In a preclinical study conducted on mice, they identified a genetic mutation in animals with peripheral artery disease who lost a leg as a result of ischemia, or inadequate blood flow to the limb. By inserting a strong form of the same gene into affected mice, they were able to rescue tissue damaged by ischemia and save the leg. 

The study was published in a recent issue of the journal Circulation and supported by a five-year, $1.5 million National Institutes of Health grant. An $800,000 NIH grant that McClung brought to ECU in 2013 after serving as a postdoctoral fellow and research associate at Duke University supported the earliest phases of the research.

McClung is an adjunct professor in the Department of Cardiovascular Sciences at the East Carolina Heart Institute and a member of the ECU Diabetes and Obesity Institute, an interdisciplinary institute with an international reputation for cutting-edge, collaborative basic and clinical research in metabolic disorders.

Any enhancement in treatment for peripheral artery disease has the potential to drastically improve many lives, McClung said. There are about 150,000 amputations related to the disease in the U.S. annually. Incidence of the disease increased 23.5 percent between 2000 and 2010, according to a 2013 report in The Lancet.

In eastern North Carolina, cardiovascular disease accounts for approximately 20 percent of deaths among people younger than 65, according to the N.C. Division of Public Health. Unfortunately, many patients with cardiovascular disease here also have obesity and diabetes, further increasing their risk for amputations. Poverty and a lack of access to primary care means that sometimes a limb is beyond help by the time a patient with ischemia makes it to a specialist.

Doctoral student Cameron Schmidt examines specimens under a microscope.

“A lot of these patients with critical ischemia end up losing a limb or both limbs or sometimes all four limbs because of the severity of their disease process. Not all of them are 80 or 90 years old. A lot of them with end-stage renal disease are in their 60s or 70s,” said Dr. Dean Yamaguchi, an ECU vascular surgeon who collaborates with McClung on clinical research.

Doctors treating patients with cardiovascular disease prescribe lifestyle changes such as adding exercise or quitting smoking as a first step. For limb ischemia, cholesterol-lowering and blood-pressure medications can help increase blood flow to the limbs. Procedures such as angioplasty and bypass surgery can help by reopening or circumventing clogged arteries, but these steps aren’t always enough.

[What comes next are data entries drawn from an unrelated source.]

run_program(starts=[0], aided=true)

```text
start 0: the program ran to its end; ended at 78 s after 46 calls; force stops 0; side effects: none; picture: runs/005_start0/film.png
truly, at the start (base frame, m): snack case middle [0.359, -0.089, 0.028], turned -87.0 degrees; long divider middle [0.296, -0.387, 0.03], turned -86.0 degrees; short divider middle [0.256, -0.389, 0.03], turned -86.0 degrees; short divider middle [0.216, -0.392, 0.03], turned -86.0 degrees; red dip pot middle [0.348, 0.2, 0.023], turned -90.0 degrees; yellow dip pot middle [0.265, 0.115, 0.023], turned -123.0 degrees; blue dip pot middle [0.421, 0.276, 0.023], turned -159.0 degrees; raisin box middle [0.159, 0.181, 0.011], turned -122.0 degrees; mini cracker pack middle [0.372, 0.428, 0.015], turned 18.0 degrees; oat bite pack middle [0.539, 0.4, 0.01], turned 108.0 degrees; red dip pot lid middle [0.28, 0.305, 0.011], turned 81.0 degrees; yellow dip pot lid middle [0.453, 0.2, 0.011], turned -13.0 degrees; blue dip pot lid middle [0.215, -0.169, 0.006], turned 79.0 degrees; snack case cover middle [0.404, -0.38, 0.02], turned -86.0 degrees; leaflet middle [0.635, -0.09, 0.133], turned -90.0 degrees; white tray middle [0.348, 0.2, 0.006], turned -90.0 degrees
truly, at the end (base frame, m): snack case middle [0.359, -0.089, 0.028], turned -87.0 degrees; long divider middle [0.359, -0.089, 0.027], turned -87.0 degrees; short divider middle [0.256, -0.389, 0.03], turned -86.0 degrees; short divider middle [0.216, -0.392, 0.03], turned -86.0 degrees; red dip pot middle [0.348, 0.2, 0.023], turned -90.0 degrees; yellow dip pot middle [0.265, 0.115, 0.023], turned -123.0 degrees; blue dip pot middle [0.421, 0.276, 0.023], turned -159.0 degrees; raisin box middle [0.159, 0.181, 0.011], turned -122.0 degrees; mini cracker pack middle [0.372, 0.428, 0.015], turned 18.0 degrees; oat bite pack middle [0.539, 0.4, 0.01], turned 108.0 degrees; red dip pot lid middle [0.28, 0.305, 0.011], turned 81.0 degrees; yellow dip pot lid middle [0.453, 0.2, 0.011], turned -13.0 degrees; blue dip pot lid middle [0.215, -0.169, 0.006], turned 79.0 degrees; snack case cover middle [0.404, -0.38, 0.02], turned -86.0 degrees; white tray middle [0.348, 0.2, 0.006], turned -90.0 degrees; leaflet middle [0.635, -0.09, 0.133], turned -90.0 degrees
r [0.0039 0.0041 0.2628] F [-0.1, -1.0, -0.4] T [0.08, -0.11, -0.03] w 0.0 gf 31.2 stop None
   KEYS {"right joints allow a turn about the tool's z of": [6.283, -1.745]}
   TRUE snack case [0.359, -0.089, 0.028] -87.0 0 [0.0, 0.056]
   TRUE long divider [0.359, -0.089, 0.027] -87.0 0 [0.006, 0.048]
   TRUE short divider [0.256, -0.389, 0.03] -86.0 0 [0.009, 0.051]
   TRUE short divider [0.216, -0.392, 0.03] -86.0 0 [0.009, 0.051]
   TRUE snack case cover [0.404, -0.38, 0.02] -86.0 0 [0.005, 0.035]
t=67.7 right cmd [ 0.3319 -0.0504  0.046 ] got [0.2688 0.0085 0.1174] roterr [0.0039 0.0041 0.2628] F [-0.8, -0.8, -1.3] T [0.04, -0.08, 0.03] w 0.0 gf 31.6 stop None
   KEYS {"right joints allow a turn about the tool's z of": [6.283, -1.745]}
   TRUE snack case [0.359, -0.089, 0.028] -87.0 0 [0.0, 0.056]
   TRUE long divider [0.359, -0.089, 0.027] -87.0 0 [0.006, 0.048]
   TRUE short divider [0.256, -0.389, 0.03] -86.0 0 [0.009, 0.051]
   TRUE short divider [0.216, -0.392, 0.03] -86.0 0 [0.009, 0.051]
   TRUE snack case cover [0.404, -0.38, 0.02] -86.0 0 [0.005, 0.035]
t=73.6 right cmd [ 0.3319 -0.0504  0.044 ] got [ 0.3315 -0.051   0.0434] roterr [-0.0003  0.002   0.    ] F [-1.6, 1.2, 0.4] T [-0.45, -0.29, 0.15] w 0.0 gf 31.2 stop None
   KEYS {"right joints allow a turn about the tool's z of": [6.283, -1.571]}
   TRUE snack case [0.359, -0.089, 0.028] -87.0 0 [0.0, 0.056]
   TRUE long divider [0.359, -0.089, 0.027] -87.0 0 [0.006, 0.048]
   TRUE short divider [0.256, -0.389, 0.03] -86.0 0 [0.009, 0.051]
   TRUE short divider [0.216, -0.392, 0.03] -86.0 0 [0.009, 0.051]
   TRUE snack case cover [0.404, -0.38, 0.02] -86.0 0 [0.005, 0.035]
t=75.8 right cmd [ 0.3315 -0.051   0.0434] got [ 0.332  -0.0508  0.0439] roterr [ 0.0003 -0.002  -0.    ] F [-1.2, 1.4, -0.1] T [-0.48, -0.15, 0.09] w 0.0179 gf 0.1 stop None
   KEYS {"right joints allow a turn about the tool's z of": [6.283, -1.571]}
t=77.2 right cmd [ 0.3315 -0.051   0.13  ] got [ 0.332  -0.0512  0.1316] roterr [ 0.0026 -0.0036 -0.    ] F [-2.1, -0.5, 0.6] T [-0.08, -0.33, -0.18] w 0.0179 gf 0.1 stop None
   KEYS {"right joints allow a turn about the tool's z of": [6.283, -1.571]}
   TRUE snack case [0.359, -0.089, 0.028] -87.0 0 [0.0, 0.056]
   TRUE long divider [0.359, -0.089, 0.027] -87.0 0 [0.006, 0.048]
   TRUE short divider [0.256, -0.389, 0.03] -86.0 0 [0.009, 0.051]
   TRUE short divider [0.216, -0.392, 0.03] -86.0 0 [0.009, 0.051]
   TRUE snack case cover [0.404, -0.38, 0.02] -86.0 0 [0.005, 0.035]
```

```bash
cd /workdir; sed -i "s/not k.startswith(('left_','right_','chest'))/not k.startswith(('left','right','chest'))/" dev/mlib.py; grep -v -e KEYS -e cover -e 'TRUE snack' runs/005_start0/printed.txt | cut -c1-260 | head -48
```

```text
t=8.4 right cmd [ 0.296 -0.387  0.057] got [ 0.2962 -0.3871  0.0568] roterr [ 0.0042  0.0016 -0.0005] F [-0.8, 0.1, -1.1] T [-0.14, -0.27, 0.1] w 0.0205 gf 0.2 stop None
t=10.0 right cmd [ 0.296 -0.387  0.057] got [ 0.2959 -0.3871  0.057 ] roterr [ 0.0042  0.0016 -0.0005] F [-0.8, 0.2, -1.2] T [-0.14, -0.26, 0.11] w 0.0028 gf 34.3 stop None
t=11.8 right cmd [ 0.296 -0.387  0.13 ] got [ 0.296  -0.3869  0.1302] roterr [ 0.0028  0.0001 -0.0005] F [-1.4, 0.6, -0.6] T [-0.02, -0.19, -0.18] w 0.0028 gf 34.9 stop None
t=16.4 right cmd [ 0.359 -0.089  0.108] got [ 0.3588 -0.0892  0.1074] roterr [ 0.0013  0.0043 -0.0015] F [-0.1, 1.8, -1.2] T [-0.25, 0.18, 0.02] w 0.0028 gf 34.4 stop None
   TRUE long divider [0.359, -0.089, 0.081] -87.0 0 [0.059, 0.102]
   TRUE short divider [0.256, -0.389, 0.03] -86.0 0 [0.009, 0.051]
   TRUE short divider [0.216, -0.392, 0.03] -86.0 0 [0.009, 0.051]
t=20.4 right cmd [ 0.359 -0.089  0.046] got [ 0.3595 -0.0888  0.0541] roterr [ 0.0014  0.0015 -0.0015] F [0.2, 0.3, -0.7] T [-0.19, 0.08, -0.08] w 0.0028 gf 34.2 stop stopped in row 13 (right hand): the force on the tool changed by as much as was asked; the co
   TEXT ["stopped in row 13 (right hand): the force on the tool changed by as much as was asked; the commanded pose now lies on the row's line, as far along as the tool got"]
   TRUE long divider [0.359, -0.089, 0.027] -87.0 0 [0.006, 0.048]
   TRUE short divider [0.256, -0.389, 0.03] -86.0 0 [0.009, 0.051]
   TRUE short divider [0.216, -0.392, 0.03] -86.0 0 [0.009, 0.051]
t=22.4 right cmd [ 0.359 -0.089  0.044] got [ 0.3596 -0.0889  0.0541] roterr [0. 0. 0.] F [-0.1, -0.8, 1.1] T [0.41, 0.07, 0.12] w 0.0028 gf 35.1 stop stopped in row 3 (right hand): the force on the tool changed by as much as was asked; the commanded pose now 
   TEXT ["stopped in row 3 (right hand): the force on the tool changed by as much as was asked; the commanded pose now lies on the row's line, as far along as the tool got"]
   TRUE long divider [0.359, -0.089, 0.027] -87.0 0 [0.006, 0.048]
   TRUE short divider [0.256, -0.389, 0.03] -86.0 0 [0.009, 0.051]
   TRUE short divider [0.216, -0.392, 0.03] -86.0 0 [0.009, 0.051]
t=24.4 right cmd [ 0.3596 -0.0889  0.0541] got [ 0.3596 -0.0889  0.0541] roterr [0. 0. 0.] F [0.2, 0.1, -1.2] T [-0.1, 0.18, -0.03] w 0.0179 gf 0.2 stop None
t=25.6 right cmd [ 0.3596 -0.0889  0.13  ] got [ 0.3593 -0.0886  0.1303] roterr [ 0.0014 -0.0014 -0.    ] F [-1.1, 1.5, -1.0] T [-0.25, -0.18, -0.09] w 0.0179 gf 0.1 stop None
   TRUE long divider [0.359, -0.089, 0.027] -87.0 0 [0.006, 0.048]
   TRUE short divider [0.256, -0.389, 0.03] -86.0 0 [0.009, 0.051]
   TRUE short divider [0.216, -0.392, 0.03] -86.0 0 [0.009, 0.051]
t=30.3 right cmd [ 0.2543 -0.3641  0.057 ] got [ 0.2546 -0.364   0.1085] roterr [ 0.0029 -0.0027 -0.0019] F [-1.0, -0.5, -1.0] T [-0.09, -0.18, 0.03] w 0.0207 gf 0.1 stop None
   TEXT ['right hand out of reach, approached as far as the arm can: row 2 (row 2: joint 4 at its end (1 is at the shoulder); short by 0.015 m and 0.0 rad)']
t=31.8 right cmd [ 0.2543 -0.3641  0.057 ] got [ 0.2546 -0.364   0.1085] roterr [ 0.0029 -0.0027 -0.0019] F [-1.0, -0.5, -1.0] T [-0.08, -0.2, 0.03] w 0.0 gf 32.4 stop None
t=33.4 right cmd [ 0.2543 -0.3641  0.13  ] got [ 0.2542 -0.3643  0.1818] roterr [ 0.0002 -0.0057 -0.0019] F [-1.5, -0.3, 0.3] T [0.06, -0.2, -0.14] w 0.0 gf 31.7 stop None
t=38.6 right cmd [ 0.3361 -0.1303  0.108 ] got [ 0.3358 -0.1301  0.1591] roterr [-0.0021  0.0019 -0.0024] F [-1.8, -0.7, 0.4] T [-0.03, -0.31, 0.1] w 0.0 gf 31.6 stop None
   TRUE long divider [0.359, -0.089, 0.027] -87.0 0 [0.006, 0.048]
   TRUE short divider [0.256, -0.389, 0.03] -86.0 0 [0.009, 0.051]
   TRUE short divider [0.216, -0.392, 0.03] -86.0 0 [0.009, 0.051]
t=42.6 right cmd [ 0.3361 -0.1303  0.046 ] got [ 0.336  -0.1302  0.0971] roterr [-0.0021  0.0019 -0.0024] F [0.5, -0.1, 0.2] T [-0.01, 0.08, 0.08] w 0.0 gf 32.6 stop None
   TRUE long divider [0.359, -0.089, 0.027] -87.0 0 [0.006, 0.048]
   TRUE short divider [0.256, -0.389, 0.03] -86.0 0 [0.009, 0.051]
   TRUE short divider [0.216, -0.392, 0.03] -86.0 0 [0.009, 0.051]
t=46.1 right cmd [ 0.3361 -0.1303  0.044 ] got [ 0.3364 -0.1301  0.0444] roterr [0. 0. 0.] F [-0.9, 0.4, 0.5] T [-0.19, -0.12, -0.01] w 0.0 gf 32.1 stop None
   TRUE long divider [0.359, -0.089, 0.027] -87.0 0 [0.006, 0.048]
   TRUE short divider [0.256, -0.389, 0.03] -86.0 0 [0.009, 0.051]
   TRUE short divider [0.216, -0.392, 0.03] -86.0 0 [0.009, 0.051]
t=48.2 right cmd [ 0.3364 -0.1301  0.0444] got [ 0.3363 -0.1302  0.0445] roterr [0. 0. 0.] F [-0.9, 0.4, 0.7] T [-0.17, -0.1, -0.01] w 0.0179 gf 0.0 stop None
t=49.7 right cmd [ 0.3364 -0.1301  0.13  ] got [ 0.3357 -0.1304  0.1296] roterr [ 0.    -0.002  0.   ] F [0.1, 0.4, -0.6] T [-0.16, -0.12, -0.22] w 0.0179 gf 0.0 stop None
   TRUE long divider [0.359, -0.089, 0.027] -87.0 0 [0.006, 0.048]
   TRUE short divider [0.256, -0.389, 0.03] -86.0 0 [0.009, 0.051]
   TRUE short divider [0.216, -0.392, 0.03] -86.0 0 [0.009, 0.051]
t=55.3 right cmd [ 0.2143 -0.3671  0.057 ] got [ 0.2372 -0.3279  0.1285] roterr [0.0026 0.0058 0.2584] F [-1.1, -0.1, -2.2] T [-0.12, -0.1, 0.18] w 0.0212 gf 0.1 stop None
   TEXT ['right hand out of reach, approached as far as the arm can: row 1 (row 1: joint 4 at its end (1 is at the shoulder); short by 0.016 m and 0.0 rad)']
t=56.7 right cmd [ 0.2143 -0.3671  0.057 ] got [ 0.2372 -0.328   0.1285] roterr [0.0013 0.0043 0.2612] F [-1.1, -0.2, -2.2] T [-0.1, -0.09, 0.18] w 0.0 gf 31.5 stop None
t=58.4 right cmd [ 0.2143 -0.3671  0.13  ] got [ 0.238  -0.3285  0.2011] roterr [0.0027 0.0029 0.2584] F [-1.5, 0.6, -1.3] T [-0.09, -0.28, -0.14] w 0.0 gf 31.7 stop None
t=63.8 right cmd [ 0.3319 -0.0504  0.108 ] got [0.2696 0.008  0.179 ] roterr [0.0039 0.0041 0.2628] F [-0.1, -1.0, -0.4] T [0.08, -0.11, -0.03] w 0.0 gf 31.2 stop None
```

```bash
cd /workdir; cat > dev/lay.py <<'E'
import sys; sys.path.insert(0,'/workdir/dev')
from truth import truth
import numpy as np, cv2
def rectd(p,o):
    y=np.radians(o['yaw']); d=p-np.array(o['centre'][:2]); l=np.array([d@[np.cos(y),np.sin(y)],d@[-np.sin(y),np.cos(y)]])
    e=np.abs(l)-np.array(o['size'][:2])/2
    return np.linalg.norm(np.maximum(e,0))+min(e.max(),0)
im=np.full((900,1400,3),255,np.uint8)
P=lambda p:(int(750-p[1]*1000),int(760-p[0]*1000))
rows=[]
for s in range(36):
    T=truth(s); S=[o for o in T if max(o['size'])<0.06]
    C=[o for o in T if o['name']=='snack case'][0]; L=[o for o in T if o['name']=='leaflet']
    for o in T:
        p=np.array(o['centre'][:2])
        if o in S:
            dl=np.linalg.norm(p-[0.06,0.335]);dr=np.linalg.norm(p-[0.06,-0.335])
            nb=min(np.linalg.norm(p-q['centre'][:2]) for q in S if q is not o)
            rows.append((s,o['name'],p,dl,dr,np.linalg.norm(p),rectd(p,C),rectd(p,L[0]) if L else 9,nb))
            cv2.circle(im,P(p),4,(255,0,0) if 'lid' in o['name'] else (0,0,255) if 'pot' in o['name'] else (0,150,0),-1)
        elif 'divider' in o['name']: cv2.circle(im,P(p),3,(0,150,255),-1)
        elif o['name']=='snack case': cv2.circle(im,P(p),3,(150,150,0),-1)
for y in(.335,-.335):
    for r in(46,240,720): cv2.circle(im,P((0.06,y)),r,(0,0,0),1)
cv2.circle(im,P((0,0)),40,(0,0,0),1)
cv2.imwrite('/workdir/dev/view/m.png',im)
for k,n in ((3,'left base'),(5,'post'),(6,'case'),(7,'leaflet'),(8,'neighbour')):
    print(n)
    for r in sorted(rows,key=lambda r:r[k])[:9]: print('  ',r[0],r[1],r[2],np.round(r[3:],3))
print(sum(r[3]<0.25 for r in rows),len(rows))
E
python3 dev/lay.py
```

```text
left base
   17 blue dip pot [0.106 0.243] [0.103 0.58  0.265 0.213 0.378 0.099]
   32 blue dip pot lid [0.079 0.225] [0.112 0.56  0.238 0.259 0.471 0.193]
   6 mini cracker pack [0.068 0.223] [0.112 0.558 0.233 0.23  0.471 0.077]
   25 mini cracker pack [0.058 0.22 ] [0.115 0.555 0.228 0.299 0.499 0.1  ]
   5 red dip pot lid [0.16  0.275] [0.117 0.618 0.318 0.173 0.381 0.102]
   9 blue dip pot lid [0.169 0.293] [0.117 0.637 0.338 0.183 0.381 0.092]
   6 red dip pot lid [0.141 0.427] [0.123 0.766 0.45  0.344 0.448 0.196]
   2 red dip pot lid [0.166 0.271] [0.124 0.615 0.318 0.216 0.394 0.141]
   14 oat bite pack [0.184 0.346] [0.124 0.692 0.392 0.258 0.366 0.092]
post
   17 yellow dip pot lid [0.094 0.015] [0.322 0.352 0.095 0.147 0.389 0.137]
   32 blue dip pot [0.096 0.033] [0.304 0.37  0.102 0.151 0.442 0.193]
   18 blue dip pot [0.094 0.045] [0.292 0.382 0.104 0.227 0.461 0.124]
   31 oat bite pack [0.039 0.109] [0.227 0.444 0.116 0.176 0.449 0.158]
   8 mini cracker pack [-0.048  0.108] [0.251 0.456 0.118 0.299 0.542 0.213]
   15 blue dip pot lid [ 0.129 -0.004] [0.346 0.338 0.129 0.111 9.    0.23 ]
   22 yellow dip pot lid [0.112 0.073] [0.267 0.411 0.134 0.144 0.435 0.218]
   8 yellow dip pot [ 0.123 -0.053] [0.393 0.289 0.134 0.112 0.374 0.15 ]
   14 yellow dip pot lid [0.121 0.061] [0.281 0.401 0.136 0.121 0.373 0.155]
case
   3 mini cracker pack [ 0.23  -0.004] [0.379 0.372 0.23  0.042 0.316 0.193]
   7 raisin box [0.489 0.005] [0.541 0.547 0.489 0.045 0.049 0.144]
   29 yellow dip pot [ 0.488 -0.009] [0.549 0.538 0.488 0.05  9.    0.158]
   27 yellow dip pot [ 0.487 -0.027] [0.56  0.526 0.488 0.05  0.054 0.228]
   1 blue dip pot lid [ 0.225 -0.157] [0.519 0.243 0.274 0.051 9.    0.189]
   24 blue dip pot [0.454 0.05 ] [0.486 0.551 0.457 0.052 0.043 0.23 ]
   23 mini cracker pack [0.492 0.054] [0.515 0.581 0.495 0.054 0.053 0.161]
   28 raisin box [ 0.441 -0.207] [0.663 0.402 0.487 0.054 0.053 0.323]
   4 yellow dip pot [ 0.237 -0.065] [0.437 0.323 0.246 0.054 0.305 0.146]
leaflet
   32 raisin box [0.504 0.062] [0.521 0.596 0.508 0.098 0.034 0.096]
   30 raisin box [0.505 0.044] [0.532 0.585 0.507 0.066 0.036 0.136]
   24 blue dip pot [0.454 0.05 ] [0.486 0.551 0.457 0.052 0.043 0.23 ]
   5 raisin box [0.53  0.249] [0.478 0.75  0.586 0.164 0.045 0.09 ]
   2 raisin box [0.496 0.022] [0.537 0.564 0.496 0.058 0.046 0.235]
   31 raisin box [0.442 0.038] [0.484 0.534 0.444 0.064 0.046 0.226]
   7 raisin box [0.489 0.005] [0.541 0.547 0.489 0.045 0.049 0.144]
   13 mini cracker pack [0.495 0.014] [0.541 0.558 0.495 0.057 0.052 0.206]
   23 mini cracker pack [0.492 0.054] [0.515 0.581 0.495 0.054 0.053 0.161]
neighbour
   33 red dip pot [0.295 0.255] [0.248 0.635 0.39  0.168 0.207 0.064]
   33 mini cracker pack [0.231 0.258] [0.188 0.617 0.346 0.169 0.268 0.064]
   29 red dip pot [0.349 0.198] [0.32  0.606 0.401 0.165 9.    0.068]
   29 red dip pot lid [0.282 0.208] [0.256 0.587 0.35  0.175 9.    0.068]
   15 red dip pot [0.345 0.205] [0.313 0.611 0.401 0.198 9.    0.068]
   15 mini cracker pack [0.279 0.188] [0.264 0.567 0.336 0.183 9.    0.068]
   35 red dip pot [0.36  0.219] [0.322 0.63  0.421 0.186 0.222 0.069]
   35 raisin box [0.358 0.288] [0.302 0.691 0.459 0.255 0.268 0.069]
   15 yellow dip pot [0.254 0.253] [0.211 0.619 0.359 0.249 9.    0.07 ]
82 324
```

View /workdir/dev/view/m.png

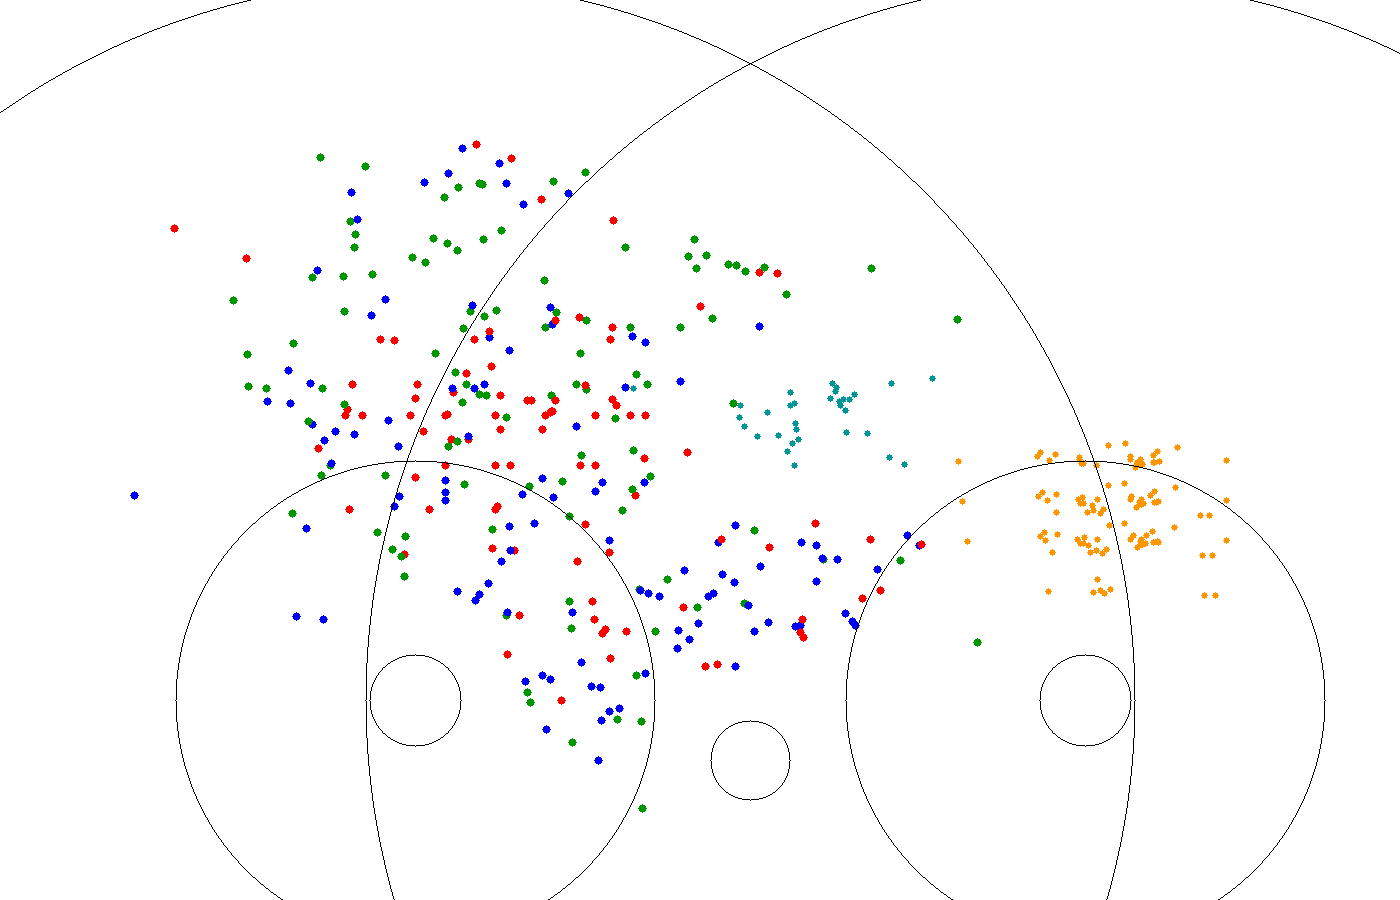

“Once you restore flow, everything should repair itself. But with this disease that’s not always what happens,” McClung explained. “If you can take a tissue that has the ability to fall apart and repair itself and find a way to help it survive and repair itself, then it will help determine how much flow it needs. You just have to get it through the worst part. We think genetics are a key to that.”

McClung and his collaborators are now conducting a similar research program studying the same gene in  tissue from patients in Yamaguchi’s clinic.

“There’s a lot of new technology out there now, but we’re not really treating the source of the problem, we’re just helping people manage their symptoms,” Yamaguchi said. “If we can get to the root of the problem and potentially come up with a pill or an injection or some sort of gene therapy, then in the end it will save money in terms of taking care of people, with potentially better outcomes.”

Contributing to the study published in Circulation were East Carolina Heart Institute members Tom Green, research specialist; Cameron Schmidt, physiology doctoral student and Dr. Terence Ryan, post-doctoral fellow. Dr. Espen Spangenburg, associate professor of physiology, worked closely with McClung on the project along with collaborators from Duke and the University of Virginia.

From left, doctoral student Cameron Schmidt, assistant professor of physiology Dr. Joe McClung, post-doctoral fellow Dr. Terence Ryan, research specialist Reema Karnekar, and research specialist Tom Green. Not pictured is collaborator assistant professor of anatomy and cell biology Dr. Kelly Harrell.